4.4 vSphere disk setup To deploy core applications like the Open MSS, an Internet Small Computer System Interface (iSCSI) or Fiber Channel over Ethernet (FCoE) datastore has to be provisioned to the vCloud. To avoid the mix-up with the Network File System (NFS) datastore, perform database profiling on the block-based datastore. Allocate only those as available policies for vCloud while creating Organization vDCs and selecting block-based RAID10 backed datastores.
Deployment requirements for the VMware Virtual Infrastructure
Figure 4
Commissioning Open MSS Cloud on VMware
Block-based datastore in vSphere for vCloud
For better performance, always use RAID10 Pools for the volumes created for VMware datastores in a telco-ready vSphere/vCloud setup. Figure 5
Storage policy in vSphere for vCloud
To achieve exceptional performance, it is strongly recommended to use multi–tier array pools with the combination of Serial-Attached SCSIs (SASs) and Solid-State Drives (SSDs). In order to avoid any performance degradation, use block-based data protocols. Using RAID5 disk arrays (pools) or NFS data access protocol may result in slowness and the decrease of performance for telco applications.

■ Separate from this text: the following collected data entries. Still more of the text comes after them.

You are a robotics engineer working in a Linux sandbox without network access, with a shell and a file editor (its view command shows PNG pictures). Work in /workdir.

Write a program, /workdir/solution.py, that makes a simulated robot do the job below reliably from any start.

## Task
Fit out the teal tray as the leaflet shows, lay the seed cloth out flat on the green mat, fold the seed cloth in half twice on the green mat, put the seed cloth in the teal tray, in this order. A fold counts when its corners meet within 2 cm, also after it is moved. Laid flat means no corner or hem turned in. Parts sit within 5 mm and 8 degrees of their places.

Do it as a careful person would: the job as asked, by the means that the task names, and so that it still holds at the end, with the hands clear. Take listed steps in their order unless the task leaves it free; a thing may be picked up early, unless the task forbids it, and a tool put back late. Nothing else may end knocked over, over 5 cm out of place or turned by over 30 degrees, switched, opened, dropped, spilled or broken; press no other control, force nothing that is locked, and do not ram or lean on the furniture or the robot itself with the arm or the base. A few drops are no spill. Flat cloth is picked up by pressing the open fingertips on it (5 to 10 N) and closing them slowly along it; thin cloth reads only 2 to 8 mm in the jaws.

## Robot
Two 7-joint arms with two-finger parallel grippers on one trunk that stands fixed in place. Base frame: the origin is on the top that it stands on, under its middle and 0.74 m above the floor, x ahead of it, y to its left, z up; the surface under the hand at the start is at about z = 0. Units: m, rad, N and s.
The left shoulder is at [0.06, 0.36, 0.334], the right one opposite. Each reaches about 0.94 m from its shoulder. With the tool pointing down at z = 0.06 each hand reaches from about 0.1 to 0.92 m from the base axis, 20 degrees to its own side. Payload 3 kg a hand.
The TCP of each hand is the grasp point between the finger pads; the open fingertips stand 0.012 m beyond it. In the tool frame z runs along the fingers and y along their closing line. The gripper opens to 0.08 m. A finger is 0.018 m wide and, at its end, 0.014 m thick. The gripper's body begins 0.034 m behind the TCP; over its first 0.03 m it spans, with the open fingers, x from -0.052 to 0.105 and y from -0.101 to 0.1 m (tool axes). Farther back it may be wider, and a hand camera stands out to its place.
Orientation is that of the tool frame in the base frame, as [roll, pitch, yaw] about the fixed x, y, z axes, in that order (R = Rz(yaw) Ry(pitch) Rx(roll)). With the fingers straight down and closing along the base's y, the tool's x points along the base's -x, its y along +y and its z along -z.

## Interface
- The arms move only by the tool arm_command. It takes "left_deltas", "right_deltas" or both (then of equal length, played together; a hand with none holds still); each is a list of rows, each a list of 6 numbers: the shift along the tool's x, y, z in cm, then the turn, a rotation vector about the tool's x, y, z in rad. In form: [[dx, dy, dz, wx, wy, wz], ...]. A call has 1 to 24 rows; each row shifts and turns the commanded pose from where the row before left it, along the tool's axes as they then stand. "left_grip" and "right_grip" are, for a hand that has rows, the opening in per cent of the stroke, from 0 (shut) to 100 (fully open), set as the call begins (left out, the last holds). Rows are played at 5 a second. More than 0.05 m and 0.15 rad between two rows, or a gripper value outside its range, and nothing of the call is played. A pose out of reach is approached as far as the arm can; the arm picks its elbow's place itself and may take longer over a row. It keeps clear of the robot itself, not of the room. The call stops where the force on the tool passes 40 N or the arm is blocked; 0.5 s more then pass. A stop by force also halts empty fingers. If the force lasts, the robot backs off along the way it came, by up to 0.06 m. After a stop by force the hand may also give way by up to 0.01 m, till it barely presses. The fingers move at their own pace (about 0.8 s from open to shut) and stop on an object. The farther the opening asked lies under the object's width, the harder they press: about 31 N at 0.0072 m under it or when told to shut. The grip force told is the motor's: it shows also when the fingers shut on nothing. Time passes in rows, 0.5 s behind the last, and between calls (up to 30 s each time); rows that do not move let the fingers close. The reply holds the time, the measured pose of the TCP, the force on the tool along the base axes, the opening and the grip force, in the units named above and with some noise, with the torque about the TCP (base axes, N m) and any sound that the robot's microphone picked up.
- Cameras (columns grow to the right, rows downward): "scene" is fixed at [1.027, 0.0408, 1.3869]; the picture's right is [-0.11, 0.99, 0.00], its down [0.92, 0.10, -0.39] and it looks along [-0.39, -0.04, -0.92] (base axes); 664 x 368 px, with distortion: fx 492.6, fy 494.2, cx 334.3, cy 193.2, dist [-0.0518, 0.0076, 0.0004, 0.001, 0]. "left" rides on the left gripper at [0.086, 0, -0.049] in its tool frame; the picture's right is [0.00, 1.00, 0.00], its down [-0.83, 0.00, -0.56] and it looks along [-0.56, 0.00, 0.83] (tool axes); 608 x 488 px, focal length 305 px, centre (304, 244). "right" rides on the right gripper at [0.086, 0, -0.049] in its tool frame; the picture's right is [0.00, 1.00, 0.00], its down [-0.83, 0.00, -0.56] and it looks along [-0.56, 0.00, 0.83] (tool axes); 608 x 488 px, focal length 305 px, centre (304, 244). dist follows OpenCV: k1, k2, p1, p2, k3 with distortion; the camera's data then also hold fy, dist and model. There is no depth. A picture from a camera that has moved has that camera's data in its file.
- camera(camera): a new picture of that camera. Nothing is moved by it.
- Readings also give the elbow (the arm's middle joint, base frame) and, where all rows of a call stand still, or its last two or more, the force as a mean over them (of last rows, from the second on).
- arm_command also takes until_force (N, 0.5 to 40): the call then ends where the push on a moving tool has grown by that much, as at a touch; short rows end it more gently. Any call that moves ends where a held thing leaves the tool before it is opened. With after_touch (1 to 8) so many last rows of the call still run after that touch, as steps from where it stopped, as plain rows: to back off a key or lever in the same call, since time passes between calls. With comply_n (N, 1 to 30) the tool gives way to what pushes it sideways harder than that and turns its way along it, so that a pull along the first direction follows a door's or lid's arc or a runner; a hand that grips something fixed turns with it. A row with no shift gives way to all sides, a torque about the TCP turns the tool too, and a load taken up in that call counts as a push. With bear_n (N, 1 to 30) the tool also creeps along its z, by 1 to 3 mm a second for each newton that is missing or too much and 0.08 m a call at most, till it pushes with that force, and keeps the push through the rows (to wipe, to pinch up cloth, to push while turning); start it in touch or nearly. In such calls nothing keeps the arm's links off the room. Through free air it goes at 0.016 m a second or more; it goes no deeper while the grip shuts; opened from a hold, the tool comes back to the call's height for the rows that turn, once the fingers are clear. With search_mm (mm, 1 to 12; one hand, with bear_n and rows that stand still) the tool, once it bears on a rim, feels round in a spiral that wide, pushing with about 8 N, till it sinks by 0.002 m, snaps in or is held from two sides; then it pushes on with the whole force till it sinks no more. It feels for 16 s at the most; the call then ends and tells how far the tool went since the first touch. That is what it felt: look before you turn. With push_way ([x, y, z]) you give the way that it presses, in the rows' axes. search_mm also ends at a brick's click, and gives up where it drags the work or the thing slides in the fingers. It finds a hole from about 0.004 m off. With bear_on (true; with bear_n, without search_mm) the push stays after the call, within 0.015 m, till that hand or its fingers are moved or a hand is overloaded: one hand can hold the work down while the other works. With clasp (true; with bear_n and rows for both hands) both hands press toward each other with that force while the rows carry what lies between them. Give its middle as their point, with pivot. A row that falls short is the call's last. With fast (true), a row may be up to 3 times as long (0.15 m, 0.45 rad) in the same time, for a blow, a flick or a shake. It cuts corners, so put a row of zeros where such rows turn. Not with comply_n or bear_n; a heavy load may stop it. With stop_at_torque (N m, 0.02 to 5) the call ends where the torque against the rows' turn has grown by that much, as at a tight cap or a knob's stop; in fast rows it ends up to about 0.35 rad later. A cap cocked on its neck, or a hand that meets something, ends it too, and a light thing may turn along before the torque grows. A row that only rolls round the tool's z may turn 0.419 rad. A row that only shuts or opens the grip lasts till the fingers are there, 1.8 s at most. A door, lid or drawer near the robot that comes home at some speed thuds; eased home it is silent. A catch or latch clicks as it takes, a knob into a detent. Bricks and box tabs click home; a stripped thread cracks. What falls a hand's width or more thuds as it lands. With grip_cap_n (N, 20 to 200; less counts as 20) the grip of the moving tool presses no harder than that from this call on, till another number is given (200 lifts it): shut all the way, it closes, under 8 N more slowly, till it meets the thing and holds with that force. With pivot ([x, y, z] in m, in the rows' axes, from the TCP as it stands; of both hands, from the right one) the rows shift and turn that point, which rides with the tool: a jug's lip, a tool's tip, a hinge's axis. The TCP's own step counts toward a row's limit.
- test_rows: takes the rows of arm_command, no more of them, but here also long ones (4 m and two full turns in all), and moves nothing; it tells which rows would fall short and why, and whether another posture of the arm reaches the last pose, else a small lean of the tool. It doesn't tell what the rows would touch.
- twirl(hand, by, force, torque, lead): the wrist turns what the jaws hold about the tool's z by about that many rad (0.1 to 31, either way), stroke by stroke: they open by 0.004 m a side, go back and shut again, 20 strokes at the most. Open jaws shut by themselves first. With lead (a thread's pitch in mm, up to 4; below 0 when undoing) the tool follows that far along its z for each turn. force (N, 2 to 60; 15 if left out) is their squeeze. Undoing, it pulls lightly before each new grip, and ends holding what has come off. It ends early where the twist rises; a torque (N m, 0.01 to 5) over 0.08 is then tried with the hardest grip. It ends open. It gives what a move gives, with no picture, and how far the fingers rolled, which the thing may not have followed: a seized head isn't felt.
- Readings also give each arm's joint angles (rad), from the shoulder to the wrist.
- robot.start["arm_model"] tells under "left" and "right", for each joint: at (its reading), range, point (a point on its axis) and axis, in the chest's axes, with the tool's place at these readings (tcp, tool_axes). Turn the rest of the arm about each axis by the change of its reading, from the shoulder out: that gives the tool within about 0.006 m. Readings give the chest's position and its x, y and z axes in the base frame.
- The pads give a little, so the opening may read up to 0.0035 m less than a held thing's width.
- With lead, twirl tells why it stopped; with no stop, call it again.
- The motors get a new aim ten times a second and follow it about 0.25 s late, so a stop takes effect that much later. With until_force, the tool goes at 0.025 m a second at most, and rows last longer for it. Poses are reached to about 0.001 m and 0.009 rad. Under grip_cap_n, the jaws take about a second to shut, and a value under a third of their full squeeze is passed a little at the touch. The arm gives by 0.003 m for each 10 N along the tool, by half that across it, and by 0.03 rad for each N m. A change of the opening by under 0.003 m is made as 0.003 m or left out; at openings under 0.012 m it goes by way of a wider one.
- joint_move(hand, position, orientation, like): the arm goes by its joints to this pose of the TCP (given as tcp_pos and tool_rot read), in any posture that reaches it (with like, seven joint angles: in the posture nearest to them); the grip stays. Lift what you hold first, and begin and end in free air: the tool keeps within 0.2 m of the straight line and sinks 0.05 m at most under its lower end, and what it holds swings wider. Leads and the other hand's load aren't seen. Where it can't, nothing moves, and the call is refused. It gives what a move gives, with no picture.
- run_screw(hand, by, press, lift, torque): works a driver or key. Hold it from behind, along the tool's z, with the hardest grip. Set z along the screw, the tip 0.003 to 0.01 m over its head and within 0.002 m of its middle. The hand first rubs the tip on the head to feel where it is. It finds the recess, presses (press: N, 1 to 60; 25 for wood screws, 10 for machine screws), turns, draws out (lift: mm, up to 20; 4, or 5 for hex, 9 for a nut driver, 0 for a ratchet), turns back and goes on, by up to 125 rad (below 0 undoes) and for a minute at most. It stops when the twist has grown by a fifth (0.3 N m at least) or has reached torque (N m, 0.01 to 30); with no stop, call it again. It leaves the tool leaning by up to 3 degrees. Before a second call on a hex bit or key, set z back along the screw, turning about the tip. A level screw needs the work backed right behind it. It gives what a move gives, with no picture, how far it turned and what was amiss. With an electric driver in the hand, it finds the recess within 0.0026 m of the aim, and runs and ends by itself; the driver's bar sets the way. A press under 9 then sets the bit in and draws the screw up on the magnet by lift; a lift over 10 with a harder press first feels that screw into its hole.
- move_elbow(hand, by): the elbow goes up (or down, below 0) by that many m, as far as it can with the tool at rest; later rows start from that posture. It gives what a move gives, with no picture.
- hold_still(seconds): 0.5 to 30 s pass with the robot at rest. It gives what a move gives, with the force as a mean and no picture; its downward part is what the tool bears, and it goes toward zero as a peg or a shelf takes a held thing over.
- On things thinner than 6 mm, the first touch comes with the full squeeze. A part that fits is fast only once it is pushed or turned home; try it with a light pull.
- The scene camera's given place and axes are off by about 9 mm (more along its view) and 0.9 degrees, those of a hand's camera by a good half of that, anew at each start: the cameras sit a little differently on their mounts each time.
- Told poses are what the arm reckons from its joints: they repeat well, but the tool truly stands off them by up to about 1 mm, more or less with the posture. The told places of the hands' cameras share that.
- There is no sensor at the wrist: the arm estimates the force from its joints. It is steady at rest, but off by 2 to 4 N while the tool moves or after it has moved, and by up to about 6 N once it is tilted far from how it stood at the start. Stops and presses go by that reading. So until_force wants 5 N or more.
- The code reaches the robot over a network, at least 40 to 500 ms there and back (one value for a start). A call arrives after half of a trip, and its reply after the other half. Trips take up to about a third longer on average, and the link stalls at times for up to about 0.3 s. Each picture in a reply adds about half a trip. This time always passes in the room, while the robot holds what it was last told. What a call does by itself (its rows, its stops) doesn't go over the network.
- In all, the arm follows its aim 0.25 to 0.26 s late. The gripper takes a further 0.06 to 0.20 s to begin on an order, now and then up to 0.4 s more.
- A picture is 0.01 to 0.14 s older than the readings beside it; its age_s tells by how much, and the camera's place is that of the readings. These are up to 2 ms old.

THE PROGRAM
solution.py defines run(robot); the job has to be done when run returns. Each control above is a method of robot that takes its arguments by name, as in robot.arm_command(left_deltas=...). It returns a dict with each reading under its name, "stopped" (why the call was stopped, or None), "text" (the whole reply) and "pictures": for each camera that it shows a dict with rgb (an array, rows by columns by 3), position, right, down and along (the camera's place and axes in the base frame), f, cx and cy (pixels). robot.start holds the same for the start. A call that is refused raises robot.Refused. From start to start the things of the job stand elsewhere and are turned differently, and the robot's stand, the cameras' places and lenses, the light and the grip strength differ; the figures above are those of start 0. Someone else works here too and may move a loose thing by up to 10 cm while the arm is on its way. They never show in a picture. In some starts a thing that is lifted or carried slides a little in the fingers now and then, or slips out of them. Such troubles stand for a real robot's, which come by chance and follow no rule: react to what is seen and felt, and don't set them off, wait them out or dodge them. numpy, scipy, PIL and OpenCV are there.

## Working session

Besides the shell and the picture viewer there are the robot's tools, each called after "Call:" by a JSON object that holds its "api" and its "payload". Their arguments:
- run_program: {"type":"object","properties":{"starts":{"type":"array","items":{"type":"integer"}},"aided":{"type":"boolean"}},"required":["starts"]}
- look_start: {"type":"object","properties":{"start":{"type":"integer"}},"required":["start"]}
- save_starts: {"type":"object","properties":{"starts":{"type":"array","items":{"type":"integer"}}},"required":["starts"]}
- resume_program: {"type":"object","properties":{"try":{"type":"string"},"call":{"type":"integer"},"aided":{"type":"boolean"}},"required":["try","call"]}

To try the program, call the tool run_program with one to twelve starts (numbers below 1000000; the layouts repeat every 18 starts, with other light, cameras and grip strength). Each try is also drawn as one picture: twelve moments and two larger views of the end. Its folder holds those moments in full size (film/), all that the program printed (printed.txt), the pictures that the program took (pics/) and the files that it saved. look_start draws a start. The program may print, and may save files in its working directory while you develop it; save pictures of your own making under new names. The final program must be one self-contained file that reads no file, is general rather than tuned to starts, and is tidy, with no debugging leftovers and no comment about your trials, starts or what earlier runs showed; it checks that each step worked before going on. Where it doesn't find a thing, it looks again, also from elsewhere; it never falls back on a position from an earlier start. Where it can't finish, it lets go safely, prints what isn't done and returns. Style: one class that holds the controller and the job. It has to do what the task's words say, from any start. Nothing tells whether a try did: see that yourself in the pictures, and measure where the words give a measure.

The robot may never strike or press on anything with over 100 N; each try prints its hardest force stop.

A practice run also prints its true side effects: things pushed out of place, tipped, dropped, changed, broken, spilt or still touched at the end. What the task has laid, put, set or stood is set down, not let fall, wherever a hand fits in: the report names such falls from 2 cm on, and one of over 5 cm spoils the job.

4.4.1 Open MSS storage requirements The VMware datastore is necessary for storing the Open MSS Virtual Machines’ different VMware configuration files and the VM host memory swap file. The arrays that host VMware datastores can also host the volumes that are used by the Open MSS. If this is not allowed for security reasons, a separate RADI10 Storage Pool array has to be created for the Open MSS disk volumes. With iSCSI-based Block Storage Connection via Virtual Storage Appliance (VSA), there is no need for the direct iSCSI connection between the disk units and the storage. Storage solution is integrated within the Open MSS vApp. The Operation and Maintenance Unit (OMU) and the Charging Unit (CHU) VMs access the shared virtual vmdk based disks via the additional VSA VMs. The respective Open MSS VMs connect to the VSA VMs with iSCSI connectivity with the OMU and CHU VMs acting as the iSCSI initiators and the VSA VMs acting as the iSCSI targets.
5 Deployment requirements toward vCloud Deploying the application in the VMware Cloud requires that certain conditions are fulfilled. The requirements include the number of XMLs in the OVF file, the number of Organization vDC allocations, and the number of MSS network connections. A Provider vDC is necessary to utilize resources form a vSphere cluster in vCloud. Before deploying the Virtual Network Function (VNF), the element count has to be increased in the OVF file, the Organiztion allocations have to be set, and the external networks have to be configured.
Other resources Web links Nokia Cloud Infrastructure on VMware
5.1 Increasing the element count in the OVF file The number of XML elements in the OVF file must be increased for the deployment of the Virtual Network Function. Purpose The default setting of vCloud regarding the maximum number of XML elements in the OVF file prevents the deployment of the Open MSS. The Open MSS can be deployed only to a vCloud cell where the value of the maximum element count is increased to 15000. Procedure 1
Initiate a Secure Shell (SSH) connection into the vCloud Director cell using root access.
2
Open the global.properties file through the /opt/vmware/vclouddirector/etc path in the vCloud Director by using VI text editor.
3
Create a backup of the global.properties file before making the changes.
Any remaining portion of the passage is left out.